Report: 40 Iraqis Die in U.S. Bombings Near Syria
In Iraq, hospital officials in the town of Qaim say up to 40 people were killed Monday in U.S. bombings near the Syrian border. An Iraqi doctor said many of the killed were women and children. Local residents said U.S. aircraft carried out a series of bombing raids beginning shortly after midnight and continuing until dawn. Military officials said they were targeting safehouses used by a local Al Qaeda leader.

October Marks Fourth Deadliest Month for U.S. In Iraq
And U.S. losses in Iraq continue to rise. Seven U.S. soldiers were killed on Monday bringing the monthly death toll to 92. This made October the fourth deadliest month of the war for U.S. troops.


Bush's Church Calls for U.S. Troop Withdrawal
President Bush and Dick Cheney are facing more opposition about the war in Iraq - this time from their own church. Last week the United Methodist Church passed a resolution calling for the U.S. to withdraw from Iraq. The resolution read in part "As people of faith, we raise our voice in protest against the tragedy of the unjust war in Iraq. Thousands of lives have been lost and hundreds of billions of dollars wasted in a war the United States initiated and should never have fought." The church board also called on Congress to create and independent, bipartisan commission to investigate U.S. treatment of detainees overseas.

World Can't Wait Organizes 185 Protests for Nov. 2
Meanwhile anti-Bush demonstrations in over 185 cities and campuses are being organized for Wednesday by a group called The World Can't Wait. The group picked the first anniversary of the 2004 election to launch its effort to drive out the Bush government.

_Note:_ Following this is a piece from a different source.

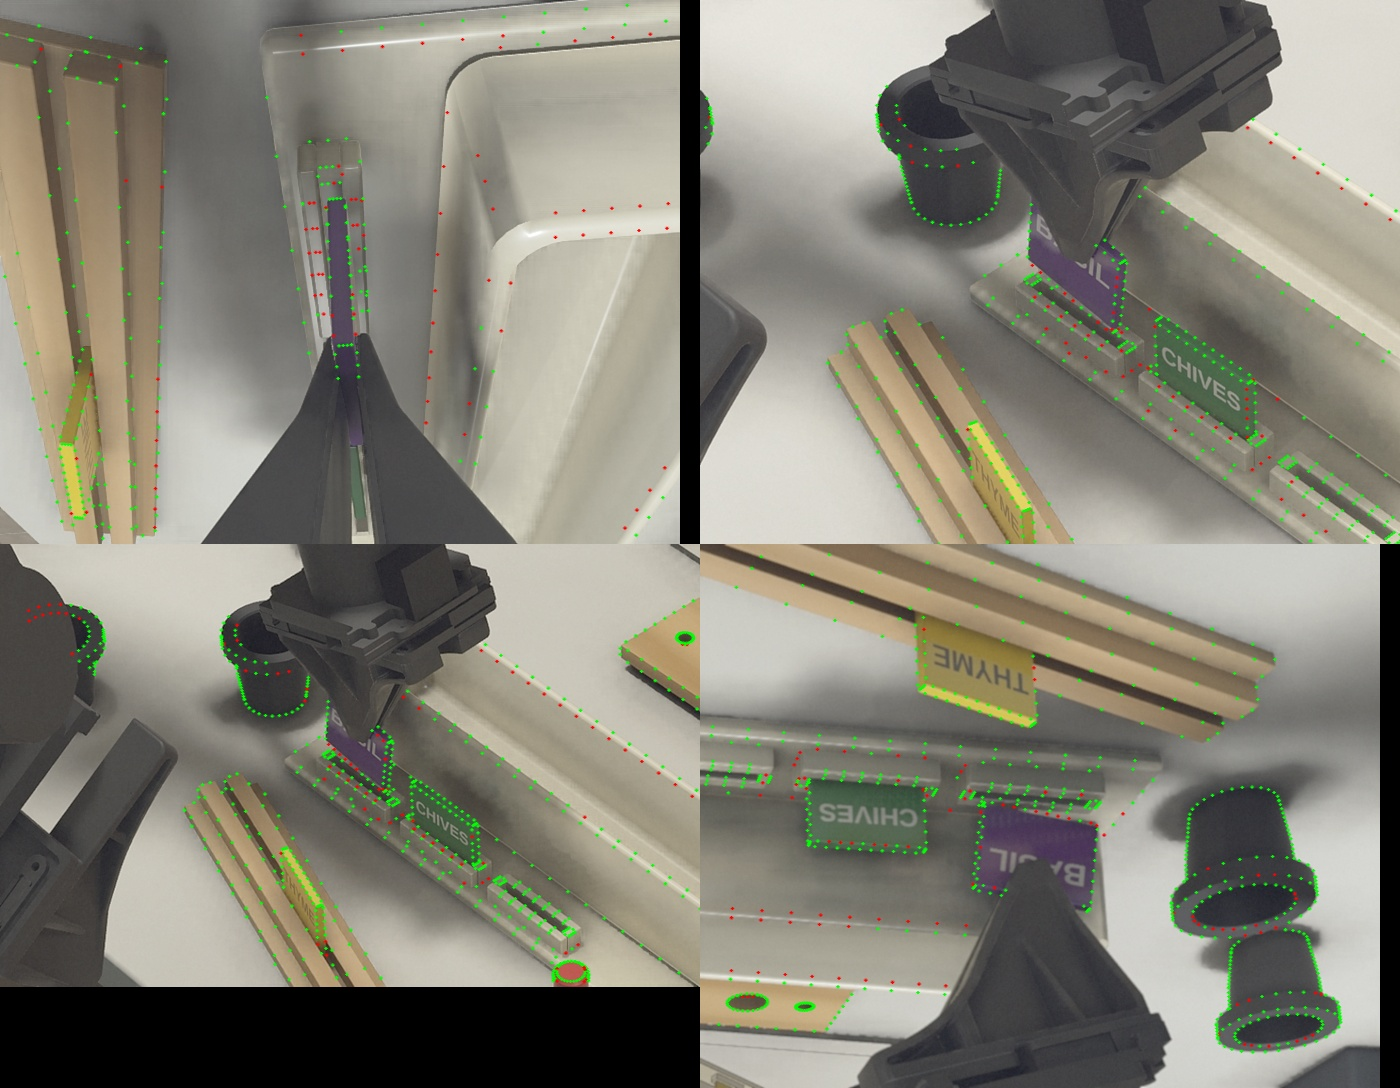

The above four items are from today's Democracy Now! Headlines and were selected by Charlie, Marci, KeShawn and Gina. On the fourth item, Gina reminds everyone that World Can't Wait is discussed in last Friday's edition of the gina & krista round-robin but wants to be sure that even visitors are aware of it. More information can be found here. Democracy Now! ("always worth watching" as Marcia says):


Headlines for November 1, 2005

- Senate Prepares for Battle Over Alito Nomination
- NY Times: Alito Nomination is "Another Lost Opportunity"
- Alito's Mother: "Of Course He's Against Abortion"
- Report: 40 Iraqis Die in U.S. Bombings Near Syria
- October Marks Fourth Deadlines Month for U.S. In Iraq
- Bush's Church Calls for U.S. Troop Withdrawal
- U.S. Army Dumped 64 Million Pounds of WMDs into Ocean


Los Titulares de Hoy: Democracy Now!'s daily news summary translated into Spanish

Cheney Taps Torture Memo Author to Replace Scooter Libby

On Monday, Vice President Dick Cheney appointed his legal counsel, David Addington, to be his new chief of staff following the resignation of Lewis "Scooter" Libby. Addington once wrote the war on terorrism has rendered the Geneva Conventions "obsolete." We speak with investigative reporter Murray Waas and hear former Ambassador Joseph Wilson speak out on the outing of his wife, CIA operative Valerie Plame. [includes rush transcript]
Excerpt:


AMY GOODMAN: So far the investigation into the C.I.A. leak has led to the indictment of Vice President Dick Cheney's former Chief of Staff, Lewis "Scooter" Libby. Libby was indicted Friday on charges of obstruction of justice, perjury and false statements. He resigned following the indictments. President Bush's Chief Advisor, Karl Rove, has so far escaped indictment for his role in the leak. He remains, though, under investigation. Back in August 2003, Wilson first fingered Rove, saying, quote, "At the end of the day it's of keen interest to me to see whether or not we can get Karl Rove frog-marched out of the White House in handcuffs." In his address yesterday Wilson repeated his view Rove should be fired.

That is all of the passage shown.